Pour espérer avoir une chance de gagner, il fallait trouver quelque chose de vraiment spectaculaire, susceptible de resserrer autour de lui des fans parfois démobilisés et attirer à la primaire des électeurs d'extrême droite. Ce sera donc les référendums. 

6.  Il n'aura pas besoin d'être relégitimé

Nicolas Sarkozy a expliqué devant Laurent Delahousse que le référendum était un outil démocratique. Certes. Mais comment expliquer alors qu'il veuille utiliser cet outil juste après une élection démocratique, à savoir la présidentielle ? Pourquoi un tel doublon ? Pourquoi demander l'avis des Français sur ces sujets de l'immigration et de la sécurité alors même que s'il est élu, ce sera justement sur ce programme identitaire et sécuritaire qu'il ne cesse de développer depuis le début de la campagne des primaires ?

Nicolas Sarkozy, légitimé par le suffrage universel, n'aura aucun intérêt à infliger le pensum d'une légitimisation supplémentaire aux Français. Il le sait et sans doute n'a-t-il pas l'intention d'aller jusqu'au bout de cette promesse.

7. Une arme à double tranchant

Enfin, dernier argument qui laisse penser que cette idée de référendum n'est pas vraiment sérieuse : Nicolas Sarkozy sait bien que dans l'actualité comme dans l'histoire, le résultat d'une telle consultation n'est jamais acquis d'avance.

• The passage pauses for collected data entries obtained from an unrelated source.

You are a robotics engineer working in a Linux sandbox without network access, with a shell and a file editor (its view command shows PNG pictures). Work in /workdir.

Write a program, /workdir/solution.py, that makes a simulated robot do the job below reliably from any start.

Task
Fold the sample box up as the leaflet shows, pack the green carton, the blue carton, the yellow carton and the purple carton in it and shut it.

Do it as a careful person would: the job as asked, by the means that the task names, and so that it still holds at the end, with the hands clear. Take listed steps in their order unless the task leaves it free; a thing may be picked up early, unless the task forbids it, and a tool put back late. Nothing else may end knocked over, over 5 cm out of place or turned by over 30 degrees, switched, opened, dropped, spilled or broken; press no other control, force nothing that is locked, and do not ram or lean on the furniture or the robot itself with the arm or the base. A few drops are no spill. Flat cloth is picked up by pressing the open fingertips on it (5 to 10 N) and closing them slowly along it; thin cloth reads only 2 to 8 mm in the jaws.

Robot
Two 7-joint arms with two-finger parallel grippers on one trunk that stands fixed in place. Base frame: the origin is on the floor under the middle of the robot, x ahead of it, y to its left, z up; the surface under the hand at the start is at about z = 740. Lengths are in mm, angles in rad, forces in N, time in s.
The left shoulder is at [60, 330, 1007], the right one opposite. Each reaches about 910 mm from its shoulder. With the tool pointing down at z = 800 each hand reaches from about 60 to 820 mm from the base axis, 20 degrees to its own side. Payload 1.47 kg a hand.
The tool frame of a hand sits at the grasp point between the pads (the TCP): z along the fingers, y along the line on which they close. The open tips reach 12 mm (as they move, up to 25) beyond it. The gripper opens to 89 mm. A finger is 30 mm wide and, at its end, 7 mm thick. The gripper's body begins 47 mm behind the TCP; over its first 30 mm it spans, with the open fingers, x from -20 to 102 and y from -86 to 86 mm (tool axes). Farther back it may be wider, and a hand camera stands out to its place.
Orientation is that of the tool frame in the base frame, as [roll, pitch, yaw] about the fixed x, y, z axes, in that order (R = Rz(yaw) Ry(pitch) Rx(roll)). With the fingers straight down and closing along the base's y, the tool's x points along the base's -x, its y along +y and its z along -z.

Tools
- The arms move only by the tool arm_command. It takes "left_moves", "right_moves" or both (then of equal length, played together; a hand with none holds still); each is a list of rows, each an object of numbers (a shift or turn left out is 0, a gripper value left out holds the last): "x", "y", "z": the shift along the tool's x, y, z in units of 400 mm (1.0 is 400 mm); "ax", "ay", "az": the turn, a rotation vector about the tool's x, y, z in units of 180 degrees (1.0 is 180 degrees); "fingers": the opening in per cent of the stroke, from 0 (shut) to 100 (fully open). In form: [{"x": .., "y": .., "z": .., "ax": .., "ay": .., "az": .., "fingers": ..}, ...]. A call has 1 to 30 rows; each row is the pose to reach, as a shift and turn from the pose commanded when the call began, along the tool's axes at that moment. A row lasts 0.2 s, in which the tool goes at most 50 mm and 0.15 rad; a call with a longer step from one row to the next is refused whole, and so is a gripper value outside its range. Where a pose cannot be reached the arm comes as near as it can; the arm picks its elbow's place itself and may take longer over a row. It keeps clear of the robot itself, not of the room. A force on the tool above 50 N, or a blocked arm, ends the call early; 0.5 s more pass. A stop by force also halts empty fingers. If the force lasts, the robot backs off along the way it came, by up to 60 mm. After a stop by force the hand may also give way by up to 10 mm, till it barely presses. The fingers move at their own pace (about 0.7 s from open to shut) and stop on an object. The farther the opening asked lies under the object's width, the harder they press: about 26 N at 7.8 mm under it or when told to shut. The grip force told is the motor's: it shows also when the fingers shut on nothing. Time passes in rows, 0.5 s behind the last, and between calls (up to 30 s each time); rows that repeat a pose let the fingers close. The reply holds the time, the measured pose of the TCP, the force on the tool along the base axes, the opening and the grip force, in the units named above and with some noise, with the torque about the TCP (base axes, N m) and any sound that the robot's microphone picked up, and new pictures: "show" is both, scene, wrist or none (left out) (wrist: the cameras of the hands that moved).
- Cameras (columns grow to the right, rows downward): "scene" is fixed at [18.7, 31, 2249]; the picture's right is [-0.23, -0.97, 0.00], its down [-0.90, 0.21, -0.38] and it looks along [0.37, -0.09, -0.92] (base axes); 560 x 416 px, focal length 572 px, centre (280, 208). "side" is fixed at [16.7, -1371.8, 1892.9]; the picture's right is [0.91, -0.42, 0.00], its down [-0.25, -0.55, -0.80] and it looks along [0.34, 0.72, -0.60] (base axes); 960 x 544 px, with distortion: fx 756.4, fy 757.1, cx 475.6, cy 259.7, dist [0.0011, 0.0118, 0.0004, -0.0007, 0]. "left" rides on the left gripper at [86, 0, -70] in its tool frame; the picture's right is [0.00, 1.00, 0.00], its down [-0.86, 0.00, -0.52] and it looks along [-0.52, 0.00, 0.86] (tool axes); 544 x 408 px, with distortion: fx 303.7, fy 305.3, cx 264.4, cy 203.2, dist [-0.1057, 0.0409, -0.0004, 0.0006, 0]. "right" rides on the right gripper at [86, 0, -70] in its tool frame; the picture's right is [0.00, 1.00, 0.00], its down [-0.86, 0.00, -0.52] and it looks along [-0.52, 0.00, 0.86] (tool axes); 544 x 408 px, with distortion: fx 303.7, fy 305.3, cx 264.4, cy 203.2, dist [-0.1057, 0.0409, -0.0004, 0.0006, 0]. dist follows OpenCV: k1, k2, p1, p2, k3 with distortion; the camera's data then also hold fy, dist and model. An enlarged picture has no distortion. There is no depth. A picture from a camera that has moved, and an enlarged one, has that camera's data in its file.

Ainsi, on peut très bien remporter un référendum en obtenant un oui majoritaire et le perdre faute de quorum pour le valider. On vient de le voir en Hongrie avec la consultation organisée par Viktor Orban [19]sur les quotas migratoires. Il a beau clamer que les Hongrois l'ont plébiscité à 98%, il n'a pas recueilli les 50% de votants requis pour être valable et subit donc sans aucun doute un échec personnel.

Or, Nicolas Sarkozy le sait bien. En France, la part des électeurs qui se rendent aux urnes se réduit comme peau de chagrin. De quoi transformer ce référendum en une arme à double tranchant au lendemain d'une victoire, il est vrai, aujourd'hui très hypothétique.